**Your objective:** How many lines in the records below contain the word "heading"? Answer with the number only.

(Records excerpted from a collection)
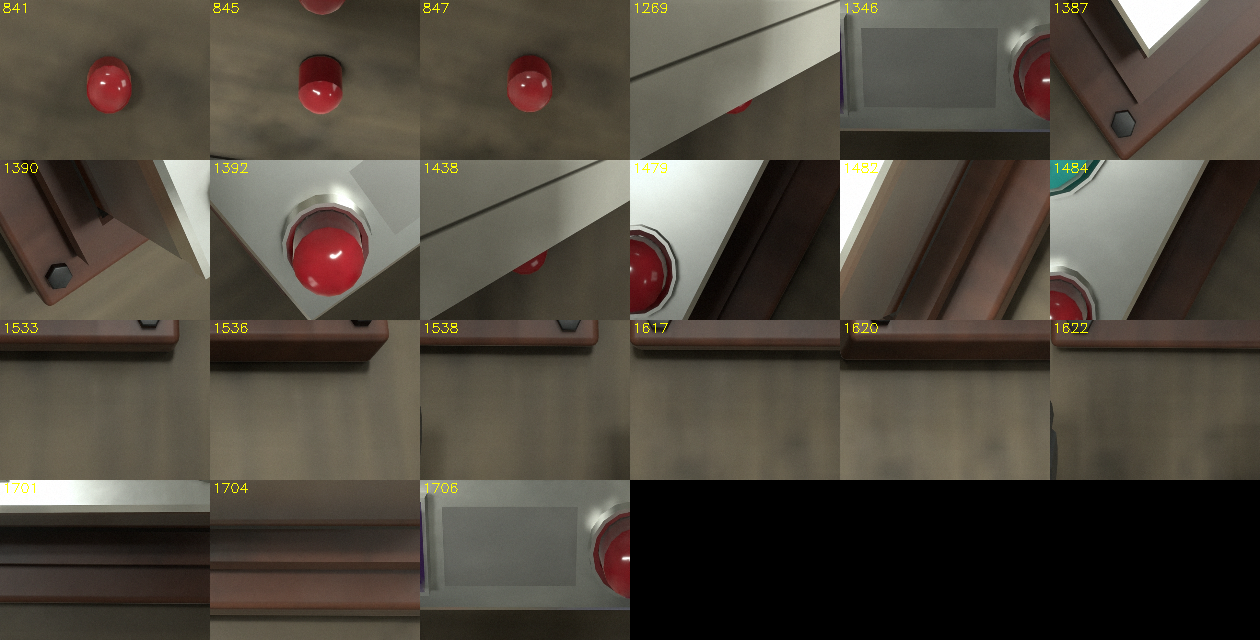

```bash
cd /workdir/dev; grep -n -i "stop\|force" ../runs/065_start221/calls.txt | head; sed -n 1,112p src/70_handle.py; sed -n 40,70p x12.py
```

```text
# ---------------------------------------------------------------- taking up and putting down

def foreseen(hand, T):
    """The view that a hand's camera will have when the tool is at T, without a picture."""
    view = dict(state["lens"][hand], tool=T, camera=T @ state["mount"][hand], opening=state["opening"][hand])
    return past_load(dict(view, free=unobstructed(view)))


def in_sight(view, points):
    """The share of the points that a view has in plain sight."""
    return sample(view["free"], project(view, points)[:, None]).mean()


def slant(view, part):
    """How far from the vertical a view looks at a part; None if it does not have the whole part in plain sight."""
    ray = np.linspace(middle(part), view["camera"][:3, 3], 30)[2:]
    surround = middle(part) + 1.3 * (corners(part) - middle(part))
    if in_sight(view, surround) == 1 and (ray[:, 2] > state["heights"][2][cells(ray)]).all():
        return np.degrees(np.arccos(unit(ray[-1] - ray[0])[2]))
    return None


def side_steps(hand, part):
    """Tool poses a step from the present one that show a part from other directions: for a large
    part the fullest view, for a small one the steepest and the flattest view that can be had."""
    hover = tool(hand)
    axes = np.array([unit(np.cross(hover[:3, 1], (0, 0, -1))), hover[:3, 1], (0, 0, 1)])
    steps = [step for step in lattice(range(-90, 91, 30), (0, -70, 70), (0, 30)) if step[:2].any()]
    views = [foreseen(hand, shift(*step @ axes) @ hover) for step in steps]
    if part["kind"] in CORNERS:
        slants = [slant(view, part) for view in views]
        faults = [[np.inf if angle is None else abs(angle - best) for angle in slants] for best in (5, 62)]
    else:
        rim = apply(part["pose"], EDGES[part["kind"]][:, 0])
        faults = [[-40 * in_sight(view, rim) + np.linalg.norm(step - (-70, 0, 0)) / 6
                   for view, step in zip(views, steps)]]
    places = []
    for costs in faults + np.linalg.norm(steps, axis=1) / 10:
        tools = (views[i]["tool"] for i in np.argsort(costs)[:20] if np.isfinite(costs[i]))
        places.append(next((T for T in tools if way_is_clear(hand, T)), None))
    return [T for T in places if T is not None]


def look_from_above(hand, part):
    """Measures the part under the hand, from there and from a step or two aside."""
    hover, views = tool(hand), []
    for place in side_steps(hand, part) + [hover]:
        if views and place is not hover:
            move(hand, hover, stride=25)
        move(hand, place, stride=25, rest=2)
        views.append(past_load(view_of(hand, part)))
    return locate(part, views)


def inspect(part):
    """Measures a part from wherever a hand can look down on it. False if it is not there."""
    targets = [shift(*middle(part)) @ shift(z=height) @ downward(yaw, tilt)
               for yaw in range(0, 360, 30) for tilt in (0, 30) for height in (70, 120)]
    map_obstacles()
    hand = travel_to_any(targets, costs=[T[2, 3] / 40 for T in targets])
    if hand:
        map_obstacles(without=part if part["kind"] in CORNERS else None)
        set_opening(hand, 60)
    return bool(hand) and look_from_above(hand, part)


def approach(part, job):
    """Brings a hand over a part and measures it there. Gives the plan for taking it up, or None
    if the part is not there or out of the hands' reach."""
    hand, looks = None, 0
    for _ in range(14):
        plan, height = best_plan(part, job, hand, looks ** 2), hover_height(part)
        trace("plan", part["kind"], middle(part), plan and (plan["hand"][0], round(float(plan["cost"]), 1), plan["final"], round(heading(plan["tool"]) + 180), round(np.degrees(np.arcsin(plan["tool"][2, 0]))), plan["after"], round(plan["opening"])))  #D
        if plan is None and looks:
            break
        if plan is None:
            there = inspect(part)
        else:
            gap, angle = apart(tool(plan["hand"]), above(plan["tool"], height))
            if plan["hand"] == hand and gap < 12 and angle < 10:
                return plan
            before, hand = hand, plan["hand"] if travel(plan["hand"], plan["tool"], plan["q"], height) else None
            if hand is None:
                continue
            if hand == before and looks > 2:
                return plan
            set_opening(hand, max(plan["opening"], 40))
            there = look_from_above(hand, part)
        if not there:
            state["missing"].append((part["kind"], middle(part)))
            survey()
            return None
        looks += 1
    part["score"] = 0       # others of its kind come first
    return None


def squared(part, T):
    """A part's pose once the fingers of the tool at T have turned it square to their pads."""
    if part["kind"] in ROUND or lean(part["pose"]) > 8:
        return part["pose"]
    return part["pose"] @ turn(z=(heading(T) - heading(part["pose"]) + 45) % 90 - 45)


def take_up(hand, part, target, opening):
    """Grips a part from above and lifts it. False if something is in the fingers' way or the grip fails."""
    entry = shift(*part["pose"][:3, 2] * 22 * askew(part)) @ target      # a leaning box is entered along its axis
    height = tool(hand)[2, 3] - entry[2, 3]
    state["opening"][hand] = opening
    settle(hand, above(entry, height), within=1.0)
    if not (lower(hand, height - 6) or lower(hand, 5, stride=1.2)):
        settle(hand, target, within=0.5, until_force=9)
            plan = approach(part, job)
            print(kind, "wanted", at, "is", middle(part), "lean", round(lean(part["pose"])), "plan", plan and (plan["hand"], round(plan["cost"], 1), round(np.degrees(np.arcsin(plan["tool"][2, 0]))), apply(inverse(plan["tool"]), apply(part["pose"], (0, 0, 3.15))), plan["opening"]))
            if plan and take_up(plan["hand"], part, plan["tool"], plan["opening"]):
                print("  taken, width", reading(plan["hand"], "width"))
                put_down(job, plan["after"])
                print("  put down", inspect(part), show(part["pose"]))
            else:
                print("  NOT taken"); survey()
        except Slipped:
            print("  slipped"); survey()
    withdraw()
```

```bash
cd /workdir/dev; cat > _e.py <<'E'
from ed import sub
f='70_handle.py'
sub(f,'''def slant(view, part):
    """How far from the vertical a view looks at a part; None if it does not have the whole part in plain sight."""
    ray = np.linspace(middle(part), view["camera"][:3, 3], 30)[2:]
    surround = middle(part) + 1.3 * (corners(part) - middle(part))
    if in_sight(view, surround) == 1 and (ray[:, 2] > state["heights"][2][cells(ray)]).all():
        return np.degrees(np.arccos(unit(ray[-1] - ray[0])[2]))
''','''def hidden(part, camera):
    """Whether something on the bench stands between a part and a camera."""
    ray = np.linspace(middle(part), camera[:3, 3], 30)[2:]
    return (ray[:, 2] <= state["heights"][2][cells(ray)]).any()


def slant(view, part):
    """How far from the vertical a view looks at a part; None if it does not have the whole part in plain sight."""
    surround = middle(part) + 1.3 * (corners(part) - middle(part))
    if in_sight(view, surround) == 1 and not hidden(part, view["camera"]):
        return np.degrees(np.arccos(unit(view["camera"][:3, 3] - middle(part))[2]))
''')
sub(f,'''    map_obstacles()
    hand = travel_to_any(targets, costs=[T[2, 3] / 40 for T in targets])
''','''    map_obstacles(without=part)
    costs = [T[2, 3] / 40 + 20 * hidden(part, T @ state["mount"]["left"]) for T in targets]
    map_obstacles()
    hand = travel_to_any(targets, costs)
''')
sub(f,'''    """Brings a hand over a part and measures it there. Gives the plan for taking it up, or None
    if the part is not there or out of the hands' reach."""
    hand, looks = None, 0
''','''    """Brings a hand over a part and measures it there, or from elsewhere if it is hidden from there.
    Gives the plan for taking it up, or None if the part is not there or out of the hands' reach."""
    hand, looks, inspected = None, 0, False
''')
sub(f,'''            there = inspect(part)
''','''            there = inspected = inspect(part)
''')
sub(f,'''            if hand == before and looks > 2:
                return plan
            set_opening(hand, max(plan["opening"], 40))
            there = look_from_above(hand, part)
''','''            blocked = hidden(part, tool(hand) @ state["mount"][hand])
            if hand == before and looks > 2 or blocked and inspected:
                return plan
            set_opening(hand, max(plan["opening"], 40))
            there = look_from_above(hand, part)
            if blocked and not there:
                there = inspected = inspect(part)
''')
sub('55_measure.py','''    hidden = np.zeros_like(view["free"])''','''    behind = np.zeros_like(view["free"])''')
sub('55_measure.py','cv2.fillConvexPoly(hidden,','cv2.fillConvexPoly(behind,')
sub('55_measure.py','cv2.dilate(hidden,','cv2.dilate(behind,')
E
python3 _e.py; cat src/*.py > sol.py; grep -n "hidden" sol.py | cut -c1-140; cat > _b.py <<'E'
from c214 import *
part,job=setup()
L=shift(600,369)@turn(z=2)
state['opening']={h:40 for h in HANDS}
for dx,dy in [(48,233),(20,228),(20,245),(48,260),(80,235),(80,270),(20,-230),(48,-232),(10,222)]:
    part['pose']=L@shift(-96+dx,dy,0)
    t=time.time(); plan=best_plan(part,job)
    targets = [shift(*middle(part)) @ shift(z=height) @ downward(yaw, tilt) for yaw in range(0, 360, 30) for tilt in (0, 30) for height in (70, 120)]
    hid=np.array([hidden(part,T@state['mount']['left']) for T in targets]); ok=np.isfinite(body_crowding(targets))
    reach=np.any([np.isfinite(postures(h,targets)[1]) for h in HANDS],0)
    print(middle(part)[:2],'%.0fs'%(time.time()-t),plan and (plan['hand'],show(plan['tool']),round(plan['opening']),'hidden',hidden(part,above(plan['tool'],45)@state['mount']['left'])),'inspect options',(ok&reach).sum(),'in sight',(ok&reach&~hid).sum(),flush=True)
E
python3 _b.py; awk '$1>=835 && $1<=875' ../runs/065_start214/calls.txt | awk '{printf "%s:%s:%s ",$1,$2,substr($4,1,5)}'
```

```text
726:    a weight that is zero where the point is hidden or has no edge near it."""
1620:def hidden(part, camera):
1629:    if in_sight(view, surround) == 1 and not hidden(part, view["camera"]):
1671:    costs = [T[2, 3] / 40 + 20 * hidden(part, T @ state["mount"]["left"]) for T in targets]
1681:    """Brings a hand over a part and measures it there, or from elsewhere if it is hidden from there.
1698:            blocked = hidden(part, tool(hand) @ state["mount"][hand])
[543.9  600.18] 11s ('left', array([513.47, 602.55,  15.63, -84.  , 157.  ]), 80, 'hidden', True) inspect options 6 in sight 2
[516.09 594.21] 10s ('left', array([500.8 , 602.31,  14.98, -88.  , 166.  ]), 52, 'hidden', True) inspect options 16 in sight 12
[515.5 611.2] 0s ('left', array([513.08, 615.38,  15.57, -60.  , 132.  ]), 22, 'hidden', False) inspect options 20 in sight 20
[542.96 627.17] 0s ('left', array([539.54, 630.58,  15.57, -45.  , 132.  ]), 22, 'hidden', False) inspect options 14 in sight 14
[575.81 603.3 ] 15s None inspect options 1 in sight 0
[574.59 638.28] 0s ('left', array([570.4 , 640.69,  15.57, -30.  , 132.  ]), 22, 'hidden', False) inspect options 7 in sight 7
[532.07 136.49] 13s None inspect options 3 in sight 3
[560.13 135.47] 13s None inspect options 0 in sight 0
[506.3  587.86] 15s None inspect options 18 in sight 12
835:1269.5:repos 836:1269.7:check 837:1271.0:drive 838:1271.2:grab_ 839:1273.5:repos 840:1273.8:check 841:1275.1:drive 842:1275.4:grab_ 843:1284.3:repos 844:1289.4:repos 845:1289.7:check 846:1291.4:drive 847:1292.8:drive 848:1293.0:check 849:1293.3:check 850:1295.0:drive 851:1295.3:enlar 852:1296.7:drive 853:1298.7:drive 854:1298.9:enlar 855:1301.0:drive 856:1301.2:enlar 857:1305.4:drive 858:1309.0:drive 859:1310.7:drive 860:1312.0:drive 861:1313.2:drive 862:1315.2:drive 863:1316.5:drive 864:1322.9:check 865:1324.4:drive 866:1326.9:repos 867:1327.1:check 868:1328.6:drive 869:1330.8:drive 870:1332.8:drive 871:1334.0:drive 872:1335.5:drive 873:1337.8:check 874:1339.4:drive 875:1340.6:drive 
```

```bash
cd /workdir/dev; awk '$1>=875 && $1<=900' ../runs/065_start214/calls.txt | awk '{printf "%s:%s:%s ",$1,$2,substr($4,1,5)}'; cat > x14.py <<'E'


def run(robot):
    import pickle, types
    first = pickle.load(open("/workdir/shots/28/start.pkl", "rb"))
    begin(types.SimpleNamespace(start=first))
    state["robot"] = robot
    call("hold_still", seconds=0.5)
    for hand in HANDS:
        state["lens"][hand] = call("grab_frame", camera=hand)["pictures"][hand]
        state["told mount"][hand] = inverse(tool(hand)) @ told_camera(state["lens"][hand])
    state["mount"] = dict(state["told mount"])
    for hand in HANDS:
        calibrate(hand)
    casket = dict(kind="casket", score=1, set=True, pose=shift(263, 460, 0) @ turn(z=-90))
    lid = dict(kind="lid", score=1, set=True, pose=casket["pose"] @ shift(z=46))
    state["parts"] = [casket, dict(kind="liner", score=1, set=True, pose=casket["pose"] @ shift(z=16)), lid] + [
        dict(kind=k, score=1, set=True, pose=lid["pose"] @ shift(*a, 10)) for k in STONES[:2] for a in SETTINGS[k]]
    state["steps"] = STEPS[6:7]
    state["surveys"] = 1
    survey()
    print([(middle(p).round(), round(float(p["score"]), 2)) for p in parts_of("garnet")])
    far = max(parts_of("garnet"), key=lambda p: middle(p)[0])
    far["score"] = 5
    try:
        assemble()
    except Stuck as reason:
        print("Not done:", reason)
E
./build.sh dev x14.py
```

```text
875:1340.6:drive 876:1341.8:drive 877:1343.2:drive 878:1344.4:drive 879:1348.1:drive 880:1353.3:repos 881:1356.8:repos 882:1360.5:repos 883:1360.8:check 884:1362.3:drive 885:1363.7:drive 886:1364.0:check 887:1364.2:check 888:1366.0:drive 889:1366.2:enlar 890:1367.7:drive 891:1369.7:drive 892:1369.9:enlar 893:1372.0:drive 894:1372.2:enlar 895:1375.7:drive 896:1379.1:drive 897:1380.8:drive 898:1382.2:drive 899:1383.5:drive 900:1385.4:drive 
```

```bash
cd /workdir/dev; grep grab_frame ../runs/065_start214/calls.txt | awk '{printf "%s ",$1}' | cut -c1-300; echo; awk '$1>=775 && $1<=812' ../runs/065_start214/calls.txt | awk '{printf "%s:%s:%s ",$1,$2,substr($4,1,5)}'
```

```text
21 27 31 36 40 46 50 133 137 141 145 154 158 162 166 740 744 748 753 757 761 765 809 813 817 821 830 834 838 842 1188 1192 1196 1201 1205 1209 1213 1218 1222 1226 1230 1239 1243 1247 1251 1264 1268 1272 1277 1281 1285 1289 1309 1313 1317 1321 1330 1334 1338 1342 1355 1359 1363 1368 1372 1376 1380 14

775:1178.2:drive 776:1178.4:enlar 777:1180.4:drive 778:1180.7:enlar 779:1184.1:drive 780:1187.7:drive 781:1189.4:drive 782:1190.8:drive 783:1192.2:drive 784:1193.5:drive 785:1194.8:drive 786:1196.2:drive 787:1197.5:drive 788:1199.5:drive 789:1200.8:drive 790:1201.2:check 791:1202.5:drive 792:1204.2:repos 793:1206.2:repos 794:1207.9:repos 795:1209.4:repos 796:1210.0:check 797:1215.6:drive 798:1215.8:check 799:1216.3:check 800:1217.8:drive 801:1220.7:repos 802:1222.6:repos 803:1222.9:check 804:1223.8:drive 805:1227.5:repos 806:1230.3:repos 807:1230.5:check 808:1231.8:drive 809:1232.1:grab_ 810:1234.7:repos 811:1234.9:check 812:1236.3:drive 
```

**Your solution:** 2